Se sua mãe não quer, ou pode,  comprar uma
bobagem qualquer
.  Roube.  Normal fazer isso.
Não vou comentar como, mas Christine consegue o que quer, ela sai de Sacramento.  Ela também compreende a extensão – é uma das poucas cenas tocantes do filme – o amor da mãe por ela, pois o pai coloca dentro da mala da menina o diário que a mãe mantinha desde muito tempo, contando tudo o que sentia e o que queria dizer para a filha e não conseguia.  Daí, processa-se um milagre.  Christine se descobre absolutamente apaixonada e reverente em relação à mãe.  Até aí, OK, só que ela, que era muito crítica à religião, se vê  cheia de fé e com saudades  de Sacramento.  Assim, tudo em um estalo.  
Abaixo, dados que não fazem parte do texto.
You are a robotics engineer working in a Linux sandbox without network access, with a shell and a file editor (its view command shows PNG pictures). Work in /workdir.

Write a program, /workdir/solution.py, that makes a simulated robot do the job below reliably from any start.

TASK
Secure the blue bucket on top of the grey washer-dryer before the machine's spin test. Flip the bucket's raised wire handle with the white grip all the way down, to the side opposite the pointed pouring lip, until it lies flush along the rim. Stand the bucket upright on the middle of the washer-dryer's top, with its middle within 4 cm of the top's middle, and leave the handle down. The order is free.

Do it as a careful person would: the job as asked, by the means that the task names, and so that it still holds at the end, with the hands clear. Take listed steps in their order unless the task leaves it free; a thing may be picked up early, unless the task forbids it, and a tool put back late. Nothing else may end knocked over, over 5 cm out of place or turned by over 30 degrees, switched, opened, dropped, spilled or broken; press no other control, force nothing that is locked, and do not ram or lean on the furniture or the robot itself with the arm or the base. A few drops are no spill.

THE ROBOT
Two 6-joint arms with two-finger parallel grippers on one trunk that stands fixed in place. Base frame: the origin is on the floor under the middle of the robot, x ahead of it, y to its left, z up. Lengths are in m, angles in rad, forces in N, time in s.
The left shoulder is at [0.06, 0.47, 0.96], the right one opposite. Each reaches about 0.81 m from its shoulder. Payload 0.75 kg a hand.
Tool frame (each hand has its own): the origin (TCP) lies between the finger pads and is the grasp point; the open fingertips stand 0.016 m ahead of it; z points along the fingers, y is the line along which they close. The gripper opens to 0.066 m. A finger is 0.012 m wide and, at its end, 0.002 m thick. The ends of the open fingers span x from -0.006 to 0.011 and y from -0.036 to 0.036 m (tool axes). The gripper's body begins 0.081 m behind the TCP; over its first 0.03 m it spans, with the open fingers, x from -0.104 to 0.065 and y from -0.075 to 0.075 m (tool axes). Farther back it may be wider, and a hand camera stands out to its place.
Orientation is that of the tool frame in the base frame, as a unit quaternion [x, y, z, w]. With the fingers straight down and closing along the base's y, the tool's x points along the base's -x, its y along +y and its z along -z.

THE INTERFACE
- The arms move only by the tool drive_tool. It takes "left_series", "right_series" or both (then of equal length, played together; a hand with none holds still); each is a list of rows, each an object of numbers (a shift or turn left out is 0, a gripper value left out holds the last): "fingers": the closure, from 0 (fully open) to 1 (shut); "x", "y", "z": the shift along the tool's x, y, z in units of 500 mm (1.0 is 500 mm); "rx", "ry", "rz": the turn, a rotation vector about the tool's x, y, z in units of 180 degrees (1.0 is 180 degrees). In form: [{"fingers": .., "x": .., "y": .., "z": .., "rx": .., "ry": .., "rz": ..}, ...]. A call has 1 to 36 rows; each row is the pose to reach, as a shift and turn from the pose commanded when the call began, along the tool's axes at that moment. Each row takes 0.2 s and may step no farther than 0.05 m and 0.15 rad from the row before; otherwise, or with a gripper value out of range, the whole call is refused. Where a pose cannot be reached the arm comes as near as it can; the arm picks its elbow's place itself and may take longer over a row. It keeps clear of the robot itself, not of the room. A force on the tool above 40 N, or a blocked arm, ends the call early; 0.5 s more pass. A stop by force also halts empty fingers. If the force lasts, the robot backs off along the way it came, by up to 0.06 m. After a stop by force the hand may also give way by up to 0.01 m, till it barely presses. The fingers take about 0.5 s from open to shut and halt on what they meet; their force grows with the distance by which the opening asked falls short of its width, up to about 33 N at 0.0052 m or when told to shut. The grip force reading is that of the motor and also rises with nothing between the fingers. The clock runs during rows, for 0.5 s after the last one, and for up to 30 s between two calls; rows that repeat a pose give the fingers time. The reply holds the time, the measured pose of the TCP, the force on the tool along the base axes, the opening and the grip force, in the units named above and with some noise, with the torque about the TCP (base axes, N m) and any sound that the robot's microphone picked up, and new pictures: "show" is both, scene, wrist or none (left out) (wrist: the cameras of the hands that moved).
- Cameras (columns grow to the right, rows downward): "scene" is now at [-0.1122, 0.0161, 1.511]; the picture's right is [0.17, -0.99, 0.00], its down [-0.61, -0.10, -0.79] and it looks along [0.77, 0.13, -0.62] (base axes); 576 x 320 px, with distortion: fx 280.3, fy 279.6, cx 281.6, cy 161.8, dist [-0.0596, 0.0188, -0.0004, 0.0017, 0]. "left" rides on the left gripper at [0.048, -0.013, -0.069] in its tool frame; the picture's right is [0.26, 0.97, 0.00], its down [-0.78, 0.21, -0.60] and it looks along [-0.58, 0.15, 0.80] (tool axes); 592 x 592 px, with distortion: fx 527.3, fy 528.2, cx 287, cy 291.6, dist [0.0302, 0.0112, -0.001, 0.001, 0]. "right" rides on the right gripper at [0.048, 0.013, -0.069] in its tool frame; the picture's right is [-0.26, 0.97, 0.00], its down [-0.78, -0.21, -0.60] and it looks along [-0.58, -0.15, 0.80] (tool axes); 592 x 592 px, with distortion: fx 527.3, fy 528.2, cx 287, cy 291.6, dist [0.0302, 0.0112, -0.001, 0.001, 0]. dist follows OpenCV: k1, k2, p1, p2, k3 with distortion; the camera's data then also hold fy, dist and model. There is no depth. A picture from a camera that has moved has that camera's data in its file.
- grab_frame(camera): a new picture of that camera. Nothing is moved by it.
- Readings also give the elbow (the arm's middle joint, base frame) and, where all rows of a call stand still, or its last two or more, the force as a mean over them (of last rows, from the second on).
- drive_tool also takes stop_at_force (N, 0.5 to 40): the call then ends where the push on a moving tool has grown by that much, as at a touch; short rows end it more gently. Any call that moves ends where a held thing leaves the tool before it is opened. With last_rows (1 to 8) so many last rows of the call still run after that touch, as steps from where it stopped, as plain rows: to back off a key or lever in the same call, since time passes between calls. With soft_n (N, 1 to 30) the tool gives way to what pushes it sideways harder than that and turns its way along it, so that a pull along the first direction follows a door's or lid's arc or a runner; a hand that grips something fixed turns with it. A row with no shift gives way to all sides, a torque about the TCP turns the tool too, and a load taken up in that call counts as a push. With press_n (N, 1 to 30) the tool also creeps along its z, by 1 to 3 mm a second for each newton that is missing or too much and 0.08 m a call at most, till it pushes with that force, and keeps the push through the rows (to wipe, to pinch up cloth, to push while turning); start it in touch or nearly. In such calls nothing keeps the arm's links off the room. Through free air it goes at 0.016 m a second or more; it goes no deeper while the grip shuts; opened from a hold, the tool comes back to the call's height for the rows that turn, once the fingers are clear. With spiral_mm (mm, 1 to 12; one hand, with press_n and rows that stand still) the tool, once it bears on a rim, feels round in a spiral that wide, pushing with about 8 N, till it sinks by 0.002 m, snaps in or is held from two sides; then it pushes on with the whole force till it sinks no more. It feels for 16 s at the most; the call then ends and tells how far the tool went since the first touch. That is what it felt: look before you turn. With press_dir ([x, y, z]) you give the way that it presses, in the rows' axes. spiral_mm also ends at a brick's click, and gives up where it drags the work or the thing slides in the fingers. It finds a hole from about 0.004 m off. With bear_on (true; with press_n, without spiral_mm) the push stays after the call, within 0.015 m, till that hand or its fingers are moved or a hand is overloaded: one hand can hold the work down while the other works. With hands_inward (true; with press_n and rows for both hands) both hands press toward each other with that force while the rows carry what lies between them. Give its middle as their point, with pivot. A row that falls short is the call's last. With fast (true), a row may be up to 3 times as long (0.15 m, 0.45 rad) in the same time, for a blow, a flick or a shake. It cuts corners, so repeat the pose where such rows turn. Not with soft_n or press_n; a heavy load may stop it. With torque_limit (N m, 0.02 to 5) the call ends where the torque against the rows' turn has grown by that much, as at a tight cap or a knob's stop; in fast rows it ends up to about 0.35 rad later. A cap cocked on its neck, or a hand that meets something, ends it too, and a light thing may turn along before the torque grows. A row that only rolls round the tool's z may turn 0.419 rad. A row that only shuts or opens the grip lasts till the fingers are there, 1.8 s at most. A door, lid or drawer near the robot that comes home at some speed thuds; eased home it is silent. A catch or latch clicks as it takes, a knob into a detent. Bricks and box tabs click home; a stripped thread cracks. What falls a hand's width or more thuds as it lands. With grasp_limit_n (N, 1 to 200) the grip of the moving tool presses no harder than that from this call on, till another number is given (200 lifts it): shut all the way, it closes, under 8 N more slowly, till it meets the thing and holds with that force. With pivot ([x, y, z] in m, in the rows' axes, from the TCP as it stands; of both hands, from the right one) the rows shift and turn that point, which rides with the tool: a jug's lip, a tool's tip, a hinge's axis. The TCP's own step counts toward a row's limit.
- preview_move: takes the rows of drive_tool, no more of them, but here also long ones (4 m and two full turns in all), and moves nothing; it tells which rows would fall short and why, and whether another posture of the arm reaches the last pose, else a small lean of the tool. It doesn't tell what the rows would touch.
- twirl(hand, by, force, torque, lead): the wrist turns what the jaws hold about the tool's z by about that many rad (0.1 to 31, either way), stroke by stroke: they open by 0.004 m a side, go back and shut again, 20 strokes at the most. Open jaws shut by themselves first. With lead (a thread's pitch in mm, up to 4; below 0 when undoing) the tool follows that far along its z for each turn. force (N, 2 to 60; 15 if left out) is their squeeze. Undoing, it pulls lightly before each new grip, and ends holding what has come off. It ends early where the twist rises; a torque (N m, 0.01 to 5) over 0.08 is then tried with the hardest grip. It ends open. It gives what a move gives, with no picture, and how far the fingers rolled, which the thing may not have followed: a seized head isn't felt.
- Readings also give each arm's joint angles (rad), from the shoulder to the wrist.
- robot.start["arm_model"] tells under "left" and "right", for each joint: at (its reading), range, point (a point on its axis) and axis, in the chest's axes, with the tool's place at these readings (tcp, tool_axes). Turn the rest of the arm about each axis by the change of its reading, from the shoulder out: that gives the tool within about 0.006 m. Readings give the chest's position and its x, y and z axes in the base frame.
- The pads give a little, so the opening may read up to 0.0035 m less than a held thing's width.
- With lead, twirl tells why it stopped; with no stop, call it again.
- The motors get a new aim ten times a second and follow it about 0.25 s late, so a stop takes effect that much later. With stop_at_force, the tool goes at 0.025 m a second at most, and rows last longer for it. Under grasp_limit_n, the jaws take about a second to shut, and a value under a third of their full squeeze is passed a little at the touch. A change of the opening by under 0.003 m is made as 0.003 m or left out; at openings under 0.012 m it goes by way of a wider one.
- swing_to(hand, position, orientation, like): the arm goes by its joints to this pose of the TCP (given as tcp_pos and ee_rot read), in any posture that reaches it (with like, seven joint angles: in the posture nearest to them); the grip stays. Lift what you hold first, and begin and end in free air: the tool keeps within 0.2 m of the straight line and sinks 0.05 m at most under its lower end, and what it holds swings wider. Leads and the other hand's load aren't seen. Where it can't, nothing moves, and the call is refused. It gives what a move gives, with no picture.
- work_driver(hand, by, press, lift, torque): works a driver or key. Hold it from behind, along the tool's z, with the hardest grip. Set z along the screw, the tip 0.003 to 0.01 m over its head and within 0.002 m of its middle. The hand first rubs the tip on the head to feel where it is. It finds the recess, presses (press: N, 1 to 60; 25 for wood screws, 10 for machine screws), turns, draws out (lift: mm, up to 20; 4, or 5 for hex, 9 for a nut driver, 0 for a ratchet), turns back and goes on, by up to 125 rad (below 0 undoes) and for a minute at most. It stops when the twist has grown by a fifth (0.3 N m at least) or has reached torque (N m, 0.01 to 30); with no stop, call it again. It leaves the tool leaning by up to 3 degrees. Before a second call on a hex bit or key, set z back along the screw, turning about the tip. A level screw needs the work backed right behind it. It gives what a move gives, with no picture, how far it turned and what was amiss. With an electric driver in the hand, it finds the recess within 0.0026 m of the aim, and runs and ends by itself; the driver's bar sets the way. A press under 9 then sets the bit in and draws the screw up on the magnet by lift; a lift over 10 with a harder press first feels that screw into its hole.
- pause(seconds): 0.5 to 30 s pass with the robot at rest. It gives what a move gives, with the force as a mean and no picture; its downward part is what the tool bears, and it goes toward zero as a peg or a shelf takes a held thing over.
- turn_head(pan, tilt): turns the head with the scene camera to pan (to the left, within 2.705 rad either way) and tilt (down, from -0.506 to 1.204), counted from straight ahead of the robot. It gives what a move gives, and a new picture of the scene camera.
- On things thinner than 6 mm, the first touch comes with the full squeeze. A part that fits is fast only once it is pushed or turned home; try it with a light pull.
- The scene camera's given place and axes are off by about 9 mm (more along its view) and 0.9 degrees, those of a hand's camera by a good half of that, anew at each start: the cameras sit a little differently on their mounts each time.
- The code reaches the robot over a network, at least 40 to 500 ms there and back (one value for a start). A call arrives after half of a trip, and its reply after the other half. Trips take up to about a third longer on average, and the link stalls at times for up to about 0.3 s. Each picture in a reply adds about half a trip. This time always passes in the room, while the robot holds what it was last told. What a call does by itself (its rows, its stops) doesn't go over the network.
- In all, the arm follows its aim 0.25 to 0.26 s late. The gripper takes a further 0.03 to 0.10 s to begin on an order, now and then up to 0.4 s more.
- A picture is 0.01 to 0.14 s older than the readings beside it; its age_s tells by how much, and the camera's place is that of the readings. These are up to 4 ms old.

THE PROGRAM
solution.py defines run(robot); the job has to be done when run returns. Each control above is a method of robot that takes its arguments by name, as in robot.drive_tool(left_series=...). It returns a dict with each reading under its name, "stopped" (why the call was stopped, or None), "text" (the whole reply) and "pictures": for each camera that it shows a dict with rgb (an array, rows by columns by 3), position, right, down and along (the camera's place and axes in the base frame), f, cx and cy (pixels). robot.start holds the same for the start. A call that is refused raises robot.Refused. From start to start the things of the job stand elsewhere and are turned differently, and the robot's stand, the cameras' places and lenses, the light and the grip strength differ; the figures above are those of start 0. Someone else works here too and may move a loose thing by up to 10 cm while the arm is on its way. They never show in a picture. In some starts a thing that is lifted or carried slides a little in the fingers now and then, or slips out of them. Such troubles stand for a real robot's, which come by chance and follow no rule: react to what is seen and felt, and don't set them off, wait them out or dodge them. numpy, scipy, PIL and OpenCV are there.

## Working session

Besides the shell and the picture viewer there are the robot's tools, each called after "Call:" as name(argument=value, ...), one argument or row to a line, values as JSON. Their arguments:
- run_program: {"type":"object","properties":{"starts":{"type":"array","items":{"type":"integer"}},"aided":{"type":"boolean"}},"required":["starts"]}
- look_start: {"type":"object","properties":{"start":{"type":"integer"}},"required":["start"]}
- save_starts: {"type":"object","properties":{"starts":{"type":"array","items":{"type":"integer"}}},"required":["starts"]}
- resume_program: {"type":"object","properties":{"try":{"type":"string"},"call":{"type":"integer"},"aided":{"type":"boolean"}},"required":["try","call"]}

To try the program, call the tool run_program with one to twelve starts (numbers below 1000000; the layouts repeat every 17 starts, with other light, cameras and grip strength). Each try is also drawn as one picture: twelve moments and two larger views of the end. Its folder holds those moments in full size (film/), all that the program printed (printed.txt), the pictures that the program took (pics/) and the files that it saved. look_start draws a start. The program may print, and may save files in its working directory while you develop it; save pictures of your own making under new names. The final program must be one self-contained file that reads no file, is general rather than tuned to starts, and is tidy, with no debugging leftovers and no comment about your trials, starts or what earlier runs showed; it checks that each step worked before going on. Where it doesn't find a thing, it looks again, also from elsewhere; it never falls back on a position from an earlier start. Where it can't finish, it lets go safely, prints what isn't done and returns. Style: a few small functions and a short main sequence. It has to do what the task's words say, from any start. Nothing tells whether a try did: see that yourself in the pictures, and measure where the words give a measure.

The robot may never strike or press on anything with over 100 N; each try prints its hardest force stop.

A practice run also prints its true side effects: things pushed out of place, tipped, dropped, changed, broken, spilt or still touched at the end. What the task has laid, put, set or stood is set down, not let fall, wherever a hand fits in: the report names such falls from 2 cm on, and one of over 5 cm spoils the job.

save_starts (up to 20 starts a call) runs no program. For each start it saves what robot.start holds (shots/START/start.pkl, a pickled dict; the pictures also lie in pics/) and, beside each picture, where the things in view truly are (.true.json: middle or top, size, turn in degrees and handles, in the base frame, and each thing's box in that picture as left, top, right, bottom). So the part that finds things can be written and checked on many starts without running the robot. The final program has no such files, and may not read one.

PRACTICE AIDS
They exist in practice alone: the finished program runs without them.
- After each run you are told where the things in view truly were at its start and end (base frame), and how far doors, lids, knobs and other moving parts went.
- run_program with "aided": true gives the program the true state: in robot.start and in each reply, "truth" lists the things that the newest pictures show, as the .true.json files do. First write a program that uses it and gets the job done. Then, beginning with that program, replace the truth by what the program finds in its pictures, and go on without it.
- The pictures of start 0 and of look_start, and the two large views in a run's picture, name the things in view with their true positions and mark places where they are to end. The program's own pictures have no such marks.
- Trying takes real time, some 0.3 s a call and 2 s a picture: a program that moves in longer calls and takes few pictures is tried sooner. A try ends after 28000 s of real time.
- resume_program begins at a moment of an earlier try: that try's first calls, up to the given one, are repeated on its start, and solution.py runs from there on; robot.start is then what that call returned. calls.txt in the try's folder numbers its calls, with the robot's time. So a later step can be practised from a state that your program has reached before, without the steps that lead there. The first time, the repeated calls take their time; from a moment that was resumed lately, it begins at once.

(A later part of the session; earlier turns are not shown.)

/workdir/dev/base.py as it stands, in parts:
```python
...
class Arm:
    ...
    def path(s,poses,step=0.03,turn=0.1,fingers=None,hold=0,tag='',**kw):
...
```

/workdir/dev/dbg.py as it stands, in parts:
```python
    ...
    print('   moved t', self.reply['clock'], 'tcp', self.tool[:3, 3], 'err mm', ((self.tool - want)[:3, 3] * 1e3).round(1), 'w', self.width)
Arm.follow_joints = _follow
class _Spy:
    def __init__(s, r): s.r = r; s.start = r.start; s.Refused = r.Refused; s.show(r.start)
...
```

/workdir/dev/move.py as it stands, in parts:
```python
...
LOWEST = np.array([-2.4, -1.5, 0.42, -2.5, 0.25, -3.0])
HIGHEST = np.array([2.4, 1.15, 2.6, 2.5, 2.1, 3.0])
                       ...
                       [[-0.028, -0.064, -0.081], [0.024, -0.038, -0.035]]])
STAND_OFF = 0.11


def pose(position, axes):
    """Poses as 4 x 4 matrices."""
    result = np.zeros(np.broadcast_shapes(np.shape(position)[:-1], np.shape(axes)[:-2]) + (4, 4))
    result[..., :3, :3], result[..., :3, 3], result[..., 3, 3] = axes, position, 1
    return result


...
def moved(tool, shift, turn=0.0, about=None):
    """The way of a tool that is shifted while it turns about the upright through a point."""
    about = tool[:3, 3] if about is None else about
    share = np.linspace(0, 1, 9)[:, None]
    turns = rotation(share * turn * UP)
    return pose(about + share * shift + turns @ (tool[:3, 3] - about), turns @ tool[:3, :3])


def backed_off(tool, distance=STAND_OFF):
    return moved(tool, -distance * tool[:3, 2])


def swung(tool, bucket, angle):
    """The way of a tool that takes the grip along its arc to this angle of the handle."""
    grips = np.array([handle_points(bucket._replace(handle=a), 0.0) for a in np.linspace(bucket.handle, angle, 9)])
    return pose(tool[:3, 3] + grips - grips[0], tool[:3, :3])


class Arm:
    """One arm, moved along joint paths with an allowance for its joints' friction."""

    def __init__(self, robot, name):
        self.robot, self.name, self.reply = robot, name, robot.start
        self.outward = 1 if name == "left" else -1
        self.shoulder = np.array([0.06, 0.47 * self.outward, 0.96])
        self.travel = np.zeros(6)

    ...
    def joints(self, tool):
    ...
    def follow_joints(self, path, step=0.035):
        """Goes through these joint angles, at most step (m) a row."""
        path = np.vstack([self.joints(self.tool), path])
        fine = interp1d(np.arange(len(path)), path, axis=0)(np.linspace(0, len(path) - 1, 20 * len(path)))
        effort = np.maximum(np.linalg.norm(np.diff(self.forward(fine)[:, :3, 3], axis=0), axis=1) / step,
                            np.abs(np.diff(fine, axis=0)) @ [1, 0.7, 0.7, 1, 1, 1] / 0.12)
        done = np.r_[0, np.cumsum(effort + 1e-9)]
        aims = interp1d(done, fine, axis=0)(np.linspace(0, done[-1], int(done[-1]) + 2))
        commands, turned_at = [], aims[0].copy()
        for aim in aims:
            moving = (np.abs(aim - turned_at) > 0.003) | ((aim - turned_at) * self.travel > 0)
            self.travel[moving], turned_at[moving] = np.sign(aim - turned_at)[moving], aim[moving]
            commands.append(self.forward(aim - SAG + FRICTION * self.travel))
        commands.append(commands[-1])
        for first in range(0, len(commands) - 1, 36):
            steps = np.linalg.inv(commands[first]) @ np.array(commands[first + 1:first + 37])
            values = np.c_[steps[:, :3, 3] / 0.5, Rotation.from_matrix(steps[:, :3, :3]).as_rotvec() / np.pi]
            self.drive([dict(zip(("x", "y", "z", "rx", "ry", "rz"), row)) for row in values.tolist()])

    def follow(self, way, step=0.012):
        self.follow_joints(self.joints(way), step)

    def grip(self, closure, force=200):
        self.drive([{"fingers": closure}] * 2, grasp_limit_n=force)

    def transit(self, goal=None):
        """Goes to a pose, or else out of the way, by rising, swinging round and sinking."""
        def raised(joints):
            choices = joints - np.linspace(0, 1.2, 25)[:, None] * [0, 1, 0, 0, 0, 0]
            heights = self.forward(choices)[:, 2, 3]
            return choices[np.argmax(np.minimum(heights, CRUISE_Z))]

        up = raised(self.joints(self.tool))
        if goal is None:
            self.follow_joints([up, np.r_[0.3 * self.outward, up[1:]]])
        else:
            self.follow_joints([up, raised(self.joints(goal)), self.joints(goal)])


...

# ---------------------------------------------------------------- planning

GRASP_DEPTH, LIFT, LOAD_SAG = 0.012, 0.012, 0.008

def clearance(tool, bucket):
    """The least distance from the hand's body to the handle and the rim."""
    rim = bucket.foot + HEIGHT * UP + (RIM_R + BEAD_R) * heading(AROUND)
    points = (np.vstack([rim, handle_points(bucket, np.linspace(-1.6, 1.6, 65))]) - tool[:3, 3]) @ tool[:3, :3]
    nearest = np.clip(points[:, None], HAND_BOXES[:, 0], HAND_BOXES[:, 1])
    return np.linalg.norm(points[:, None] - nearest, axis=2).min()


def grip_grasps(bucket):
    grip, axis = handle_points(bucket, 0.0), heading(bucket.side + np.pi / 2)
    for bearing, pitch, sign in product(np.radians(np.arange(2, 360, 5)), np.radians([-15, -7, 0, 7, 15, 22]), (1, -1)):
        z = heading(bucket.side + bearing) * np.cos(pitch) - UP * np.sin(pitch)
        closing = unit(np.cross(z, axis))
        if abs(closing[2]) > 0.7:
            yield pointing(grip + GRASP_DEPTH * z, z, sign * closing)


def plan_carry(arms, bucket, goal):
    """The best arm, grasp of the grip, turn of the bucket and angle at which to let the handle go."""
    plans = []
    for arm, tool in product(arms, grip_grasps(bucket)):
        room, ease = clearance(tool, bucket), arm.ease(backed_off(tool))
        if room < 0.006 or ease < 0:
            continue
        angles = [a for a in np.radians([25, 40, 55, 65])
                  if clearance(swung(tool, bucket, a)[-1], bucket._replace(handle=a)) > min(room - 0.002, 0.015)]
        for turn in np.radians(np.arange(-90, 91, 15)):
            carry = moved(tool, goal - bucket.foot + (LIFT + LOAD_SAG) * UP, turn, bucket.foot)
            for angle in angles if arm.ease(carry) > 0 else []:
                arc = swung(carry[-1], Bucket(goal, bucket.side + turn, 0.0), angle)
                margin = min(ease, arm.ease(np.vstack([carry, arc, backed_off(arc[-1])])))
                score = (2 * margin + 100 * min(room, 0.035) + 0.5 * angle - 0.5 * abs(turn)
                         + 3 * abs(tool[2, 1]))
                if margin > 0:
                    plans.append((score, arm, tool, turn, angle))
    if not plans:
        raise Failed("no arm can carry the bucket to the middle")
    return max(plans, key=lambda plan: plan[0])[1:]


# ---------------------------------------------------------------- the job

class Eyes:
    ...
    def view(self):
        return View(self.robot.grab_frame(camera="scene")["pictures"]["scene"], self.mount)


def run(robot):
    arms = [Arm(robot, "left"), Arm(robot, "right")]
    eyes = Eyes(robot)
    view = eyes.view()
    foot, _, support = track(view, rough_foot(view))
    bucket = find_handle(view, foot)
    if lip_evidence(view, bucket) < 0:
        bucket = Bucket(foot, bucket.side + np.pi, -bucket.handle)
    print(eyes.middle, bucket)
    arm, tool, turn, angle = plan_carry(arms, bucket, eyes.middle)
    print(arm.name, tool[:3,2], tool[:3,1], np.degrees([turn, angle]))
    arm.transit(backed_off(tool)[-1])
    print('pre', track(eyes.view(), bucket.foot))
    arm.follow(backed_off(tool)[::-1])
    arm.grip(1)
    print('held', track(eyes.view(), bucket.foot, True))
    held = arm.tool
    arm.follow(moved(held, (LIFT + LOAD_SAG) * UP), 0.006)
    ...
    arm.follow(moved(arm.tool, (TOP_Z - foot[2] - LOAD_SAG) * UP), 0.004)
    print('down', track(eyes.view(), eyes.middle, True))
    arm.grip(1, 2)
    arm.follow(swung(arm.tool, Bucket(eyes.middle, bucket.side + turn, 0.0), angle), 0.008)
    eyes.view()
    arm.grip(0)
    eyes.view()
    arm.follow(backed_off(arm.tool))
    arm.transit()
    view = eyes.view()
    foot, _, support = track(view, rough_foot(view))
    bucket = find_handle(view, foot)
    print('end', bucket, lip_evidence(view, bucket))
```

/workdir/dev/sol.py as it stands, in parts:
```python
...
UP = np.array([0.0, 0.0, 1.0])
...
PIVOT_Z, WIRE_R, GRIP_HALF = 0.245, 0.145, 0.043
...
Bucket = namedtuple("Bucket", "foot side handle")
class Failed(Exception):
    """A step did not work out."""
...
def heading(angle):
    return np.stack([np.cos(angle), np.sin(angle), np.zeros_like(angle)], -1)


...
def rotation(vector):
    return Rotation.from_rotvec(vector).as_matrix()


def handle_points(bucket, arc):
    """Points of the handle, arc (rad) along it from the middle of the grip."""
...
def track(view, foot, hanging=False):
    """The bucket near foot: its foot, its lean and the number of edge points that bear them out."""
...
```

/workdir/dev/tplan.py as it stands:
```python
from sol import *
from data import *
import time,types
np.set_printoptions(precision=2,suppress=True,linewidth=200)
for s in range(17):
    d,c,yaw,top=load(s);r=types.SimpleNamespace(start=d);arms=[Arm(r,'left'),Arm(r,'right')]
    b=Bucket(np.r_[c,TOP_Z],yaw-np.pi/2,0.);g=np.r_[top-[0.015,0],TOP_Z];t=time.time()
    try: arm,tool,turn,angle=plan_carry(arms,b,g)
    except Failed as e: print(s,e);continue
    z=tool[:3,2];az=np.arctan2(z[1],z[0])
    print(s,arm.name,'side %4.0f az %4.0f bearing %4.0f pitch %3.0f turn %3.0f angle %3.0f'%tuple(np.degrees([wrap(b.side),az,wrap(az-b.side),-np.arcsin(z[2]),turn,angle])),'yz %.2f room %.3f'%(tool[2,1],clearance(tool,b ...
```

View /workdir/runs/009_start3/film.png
O filme, no fim das contas, passa uma mensagem conservadora e nostálgica que uma personagem não teria como processar em poucos dias, demoraria anos para que ela realmente acreditasse que não existe lugar melhor que o lar. E terminamos com a quase certeza de que ela vai voltar para Sacramento um dia e colocar suas filhas, caso as tenha, na mesma escola católica, se forem meninos, podem ir para a escola masculina gêmea que era frequentada por Danny e Kyle.  É terrivelmente frustrante ter que escrever que Lady Bird se torna pior ainda conforme eu penso sobre ele, mas sei que não o terei na cabeça por muito tempo, salvo se ele vencer o Oscar este ano.


Uma relação difícil, uma mãe que às vezes
exagera, mas isso não limpa a barra da protagonista, não.
Antes que eu termine, não chequei a censura do filme, mas há algo em Lady Bird que ficou realmente ridículo.  Na primeira vez da personagem, única cena de sexo do filme, a moça fica com sutiã durante toda a sequência.  Não sei.  Ela espera tanto, o momento é tão especial para ela, e ela não tirou toda a roupa?  Qual o motivo disso?  Puritanismo?  Outra coisa, há uma personagem, um padre negro que ensaiava o musical da escola.  Ele desaparece em dado momento, ninguém na escola explica detalhes aos alunos (*normal*) e há uma cena rápida dele com a mãe de Lady Bird no hospital.  Ela é enfermeira na ala psiquiátrica.  E não fica claro o que ele tem, o que houve, não o vemos mais.  Não faz sentido.

É isso.  O filme cumpre a Bechdel Rule, mas não sei se ele é um filme feminista aos meus olhos. Querer voar, sem se esforçar, as custas dos outros, não é uma atitude feminista. Ter uma protagonista mimada e insensível aos que estão ao seu redor por boa parte do tempo, não o qualifica como feminista, nem ter sido escrito e dirigido por uma mulher. Reforço ainda que com tantas mulheres diretoras que mereceriam indicação e tão poucas indicadas, é realmente absurdo que  Greta Gerwig  tenha chegado lá.  Enfim, se você não estiver muito a fim de ver Lady Bird, guarde o seu dinheiro para outro filme, porque certamente há coisa muito melhor em cartaz.  Fora isso, as legendas são bem ruins.  Colocam uns abrasileiramentos como ENEM (*Deveria ser SAT - Scholastic Aptitude Test ou Scholastic Assessment Test), CPF (*O certo seria SSN – social security number), que são absolutamente desnecessários.  E acabou.